Are Jews human beings to you?
That was the moral test determining what your response to an atrocity should be.
And millions failed it and are failing it. On the Right, on the Left, progressives and ‘truthers’ both, sentimentalists and alleged realists, Muslims and Christians, allies of the Palestinians, and believers in unicorns.
Disgustingly, unforgivably, they failed the easiest test of one’s own humanity there could ever be.
Brilliant Daniel. I can’t remember how I first knew you on Facebook, it’s years ago now though. I left Facebook after losing my first account and after President Trumps fake defeat, and went onto other platforms where I was shocked to the core when I saw the hatred of Jews coming from right wingers. I know you were there and saw it too. Facebook isn’t ideal but at least we can all keep in touch and the vile Jew haters on there are easily blocked, although recently I’ve been shocked at some who I considered friends have acted since this last atrocity.
As you know I’m a committed Christian, and I have a deep love for the Jewish nation. Israel is still the apple of Gods eye and woe betide the haters.
I bless the day I “found” you because your literacy speaks for my limited ability to put into words how I feel. You always come up Trumps 😂 In more ways than one!
I truly value your friendship and always will.

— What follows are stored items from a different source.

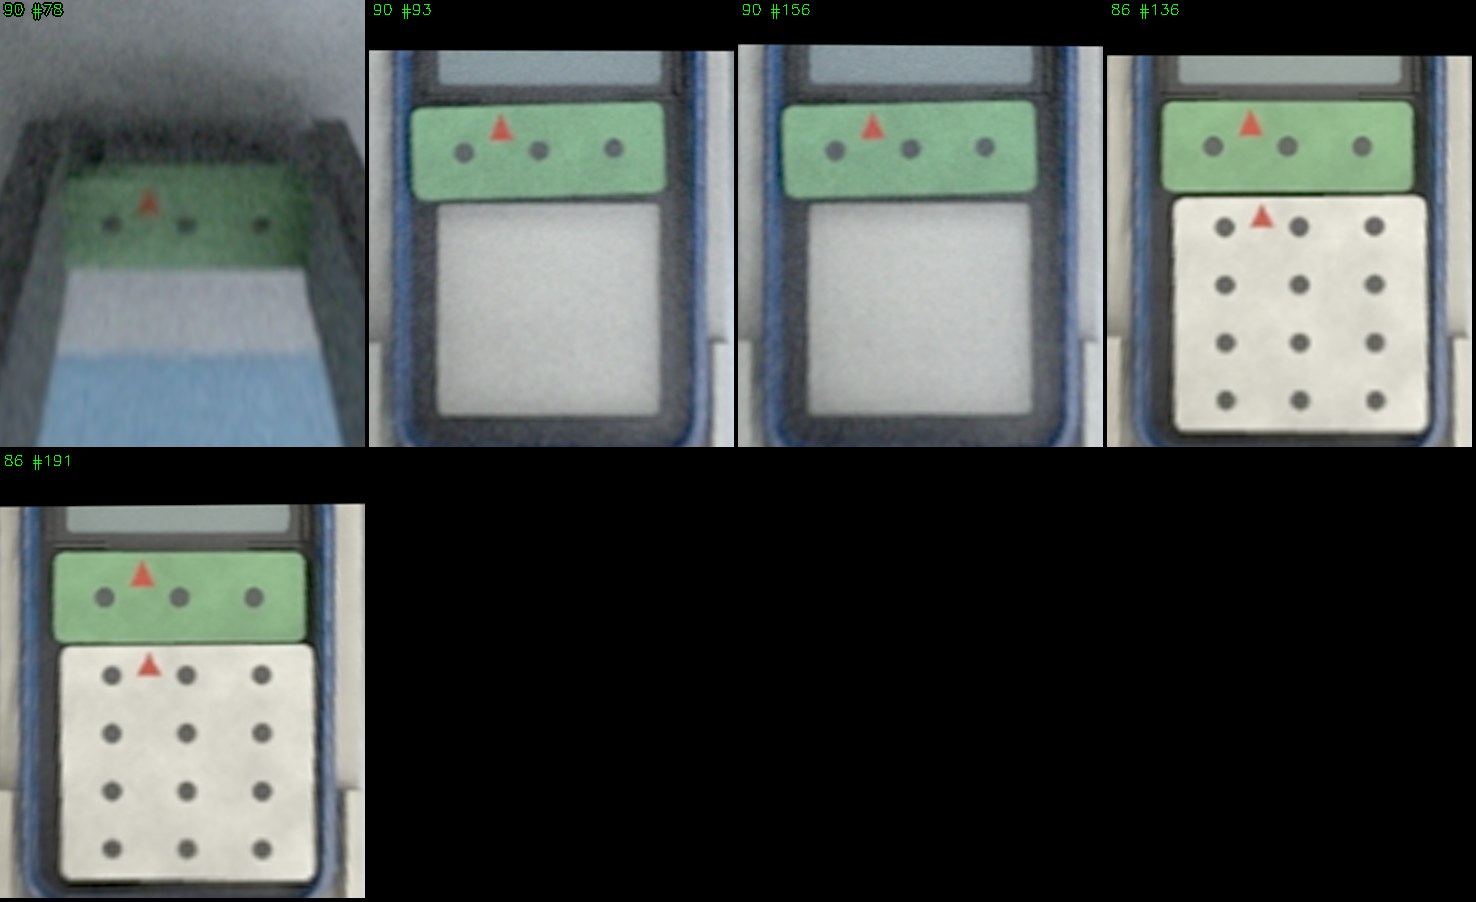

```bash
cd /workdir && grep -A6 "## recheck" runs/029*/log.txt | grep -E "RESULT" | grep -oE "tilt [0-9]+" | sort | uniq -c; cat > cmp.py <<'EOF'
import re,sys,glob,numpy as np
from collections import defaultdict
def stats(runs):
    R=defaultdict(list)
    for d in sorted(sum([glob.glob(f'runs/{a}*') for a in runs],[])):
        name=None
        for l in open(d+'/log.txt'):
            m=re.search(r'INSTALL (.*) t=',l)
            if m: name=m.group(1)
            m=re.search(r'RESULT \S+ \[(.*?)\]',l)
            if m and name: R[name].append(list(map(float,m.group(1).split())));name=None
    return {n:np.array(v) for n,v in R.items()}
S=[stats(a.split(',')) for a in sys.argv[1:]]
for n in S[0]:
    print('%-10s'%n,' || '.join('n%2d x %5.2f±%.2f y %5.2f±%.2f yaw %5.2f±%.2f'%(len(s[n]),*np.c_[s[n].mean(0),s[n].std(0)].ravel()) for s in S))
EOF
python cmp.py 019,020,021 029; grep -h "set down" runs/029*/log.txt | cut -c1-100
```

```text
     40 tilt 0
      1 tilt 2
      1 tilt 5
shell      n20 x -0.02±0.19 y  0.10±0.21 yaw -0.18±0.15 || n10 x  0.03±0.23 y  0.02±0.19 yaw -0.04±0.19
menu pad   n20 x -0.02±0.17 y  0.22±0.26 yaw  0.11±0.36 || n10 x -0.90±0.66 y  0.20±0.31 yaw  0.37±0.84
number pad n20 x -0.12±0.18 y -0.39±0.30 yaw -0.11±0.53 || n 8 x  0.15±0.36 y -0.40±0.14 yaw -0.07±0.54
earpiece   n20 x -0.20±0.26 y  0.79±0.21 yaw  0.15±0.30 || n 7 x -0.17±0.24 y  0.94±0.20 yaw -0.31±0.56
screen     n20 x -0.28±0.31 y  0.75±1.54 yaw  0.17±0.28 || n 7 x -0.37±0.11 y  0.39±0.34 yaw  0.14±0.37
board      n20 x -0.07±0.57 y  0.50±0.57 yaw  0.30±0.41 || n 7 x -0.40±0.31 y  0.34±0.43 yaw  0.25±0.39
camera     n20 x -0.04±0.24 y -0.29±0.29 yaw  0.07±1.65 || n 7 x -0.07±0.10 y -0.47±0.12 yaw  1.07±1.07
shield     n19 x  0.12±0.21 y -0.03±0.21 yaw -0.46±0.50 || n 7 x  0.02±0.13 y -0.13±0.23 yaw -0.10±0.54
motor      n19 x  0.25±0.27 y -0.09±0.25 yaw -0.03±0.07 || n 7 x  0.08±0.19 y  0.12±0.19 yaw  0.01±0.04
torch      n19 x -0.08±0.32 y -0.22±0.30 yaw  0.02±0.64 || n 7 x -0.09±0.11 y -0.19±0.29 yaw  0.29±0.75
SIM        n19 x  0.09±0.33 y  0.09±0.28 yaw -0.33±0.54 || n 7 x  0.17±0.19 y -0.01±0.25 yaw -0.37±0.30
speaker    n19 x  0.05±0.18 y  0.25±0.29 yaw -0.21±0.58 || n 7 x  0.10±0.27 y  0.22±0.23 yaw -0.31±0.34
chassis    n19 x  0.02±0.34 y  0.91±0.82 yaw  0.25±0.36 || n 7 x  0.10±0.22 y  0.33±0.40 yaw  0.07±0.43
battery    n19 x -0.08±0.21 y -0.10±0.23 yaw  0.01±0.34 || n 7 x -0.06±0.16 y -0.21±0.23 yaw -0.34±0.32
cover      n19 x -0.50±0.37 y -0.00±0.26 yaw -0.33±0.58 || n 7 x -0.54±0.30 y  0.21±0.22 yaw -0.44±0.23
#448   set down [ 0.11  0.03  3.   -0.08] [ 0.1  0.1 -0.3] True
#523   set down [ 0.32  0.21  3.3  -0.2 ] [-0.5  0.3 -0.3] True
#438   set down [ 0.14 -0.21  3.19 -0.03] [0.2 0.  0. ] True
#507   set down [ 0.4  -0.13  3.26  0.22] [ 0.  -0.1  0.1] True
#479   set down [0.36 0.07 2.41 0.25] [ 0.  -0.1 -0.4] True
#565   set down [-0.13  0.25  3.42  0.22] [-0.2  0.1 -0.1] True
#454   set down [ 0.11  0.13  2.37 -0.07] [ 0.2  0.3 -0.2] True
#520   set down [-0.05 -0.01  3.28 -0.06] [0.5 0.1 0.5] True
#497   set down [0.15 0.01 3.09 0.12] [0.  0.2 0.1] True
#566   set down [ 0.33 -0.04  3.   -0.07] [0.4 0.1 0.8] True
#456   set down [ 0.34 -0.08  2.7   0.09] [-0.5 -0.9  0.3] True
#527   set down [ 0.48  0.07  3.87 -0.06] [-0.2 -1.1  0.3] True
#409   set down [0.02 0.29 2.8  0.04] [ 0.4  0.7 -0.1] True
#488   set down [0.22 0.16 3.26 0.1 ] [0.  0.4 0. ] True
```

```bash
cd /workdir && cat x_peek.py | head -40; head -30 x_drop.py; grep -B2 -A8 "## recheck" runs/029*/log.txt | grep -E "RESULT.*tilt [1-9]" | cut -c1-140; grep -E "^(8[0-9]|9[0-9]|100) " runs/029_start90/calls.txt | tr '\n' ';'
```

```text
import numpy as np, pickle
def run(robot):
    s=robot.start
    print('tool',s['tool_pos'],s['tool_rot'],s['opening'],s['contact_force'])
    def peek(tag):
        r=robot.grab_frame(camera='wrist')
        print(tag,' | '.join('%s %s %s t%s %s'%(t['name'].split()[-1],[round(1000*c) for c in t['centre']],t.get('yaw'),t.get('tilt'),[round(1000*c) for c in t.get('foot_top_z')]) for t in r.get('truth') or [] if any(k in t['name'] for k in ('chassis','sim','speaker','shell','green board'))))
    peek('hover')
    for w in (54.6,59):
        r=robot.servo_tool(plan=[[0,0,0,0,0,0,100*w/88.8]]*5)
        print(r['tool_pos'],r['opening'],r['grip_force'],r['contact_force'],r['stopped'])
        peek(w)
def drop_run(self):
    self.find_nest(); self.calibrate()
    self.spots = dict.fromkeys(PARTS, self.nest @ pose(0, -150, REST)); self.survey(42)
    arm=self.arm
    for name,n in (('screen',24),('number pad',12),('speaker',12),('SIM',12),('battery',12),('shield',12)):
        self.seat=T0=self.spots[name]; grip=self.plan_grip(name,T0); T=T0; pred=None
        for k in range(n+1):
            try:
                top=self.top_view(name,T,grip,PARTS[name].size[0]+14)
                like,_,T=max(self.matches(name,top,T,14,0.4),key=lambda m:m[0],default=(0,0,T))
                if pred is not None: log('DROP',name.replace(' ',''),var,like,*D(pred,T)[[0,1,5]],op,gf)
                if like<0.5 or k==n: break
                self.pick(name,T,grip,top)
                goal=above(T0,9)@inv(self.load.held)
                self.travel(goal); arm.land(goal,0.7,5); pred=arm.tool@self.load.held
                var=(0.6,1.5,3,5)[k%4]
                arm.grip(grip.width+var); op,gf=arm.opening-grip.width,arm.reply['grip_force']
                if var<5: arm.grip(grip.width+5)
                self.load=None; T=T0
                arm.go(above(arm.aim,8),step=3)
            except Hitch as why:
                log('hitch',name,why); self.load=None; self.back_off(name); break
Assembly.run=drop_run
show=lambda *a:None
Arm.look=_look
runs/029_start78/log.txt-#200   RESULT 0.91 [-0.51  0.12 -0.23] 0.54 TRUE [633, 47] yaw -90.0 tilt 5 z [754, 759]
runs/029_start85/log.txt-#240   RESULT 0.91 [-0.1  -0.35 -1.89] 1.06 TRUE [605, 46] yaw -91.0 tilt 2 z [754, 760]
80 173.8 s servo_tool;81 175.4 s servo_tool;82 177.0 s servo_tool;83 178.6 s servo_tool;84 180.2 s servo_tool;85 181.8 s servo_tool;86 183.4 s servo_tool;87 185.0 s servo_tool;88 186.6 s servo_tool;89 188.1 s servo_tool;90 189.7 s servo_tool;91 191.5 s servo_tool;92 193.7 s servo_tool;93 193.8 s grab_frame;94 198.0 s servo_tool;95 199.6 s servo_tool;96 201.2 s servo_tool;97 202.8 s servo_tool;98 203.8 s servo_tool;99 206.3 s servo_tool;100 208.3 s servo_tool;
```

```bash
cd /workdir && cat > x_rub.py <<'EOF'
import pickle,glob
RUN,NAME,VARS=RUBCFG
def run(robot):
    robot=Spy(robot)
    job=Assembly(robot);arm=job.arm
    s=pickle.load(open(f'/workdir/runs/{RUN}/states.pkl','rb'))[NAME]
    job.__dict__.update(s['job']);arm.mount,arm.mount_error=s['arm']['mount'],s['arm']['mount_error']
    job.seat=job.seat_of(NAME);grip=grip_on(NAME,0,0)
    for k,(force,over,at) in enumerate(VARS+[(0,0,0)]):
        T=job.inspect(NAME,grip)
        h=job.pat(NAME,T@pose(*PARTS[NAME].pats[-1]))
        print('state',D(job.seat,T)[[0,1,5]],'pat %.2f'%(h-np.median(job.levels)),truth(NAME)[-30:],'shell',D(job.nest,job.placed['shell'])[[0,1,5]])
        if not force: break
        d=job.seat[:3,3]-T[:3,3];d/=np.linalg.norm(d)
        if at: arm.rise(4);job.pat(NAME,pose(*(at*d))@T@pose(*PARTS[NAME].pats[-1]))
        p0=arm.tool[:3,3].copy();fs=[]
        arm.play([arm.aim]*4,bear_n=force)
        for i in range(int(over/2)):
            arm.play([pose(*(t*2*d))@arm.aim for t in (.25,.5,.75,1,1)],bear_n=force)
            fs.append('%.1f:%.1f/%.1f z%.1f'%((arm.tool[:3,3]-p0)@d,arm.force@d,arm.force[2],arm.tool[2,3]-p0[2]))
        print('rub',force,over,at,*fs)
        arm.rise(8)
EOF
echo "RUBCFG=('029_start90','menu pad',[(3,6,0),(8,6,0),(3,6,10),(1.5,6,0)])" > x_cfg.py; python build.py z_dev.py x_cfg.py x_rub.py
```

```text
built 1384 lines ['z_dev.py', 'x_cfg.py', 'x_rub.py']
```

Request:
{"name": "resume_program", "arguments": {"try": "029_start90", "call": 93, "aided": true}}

Thanks especially for this post. It’s touched my heart ❤️ xx
I'm ashamed of what I'm seeing. People on Facebook that I thought were friends have turned into unrecognisable hate filled fanatics. Was it always within them? A lad of 26 that practically lived with us as his dad was a drunk with many problems, has moved to London and suddenly he's online spouting about 'his community and ma people are wots important' 'israel needs to go!' -like it's something we can return to Amazon. He's gay and trills on about queers for Palestine?! Should I tell him? Others have questioned my 'virtue signalling Israeli flag'. It's not there for me, it's there to let any Jews know that they do have support. That there are some of us that are prepared to defend them. I wouldn't want to be patronising and say I understand their fear because how could I? But I can see it and I'm downright ashamed. And if its put to the test? I will be right alongside them. I can say this with a degree of confidence because for 30 years, we had a jew, Helga, live next door to us. When the threat of Corbyn loomed, she was beside herself. We told her, she was going no where and that her and her family belong here with us. She stayed and is now in a local nursing home with Dementia. She's 98 years old and I'm glad she's unaware of this current wave of Antisemitic hate. I'm very worried about what comes next but I will always have any Jews back. Another excellent post Daniel.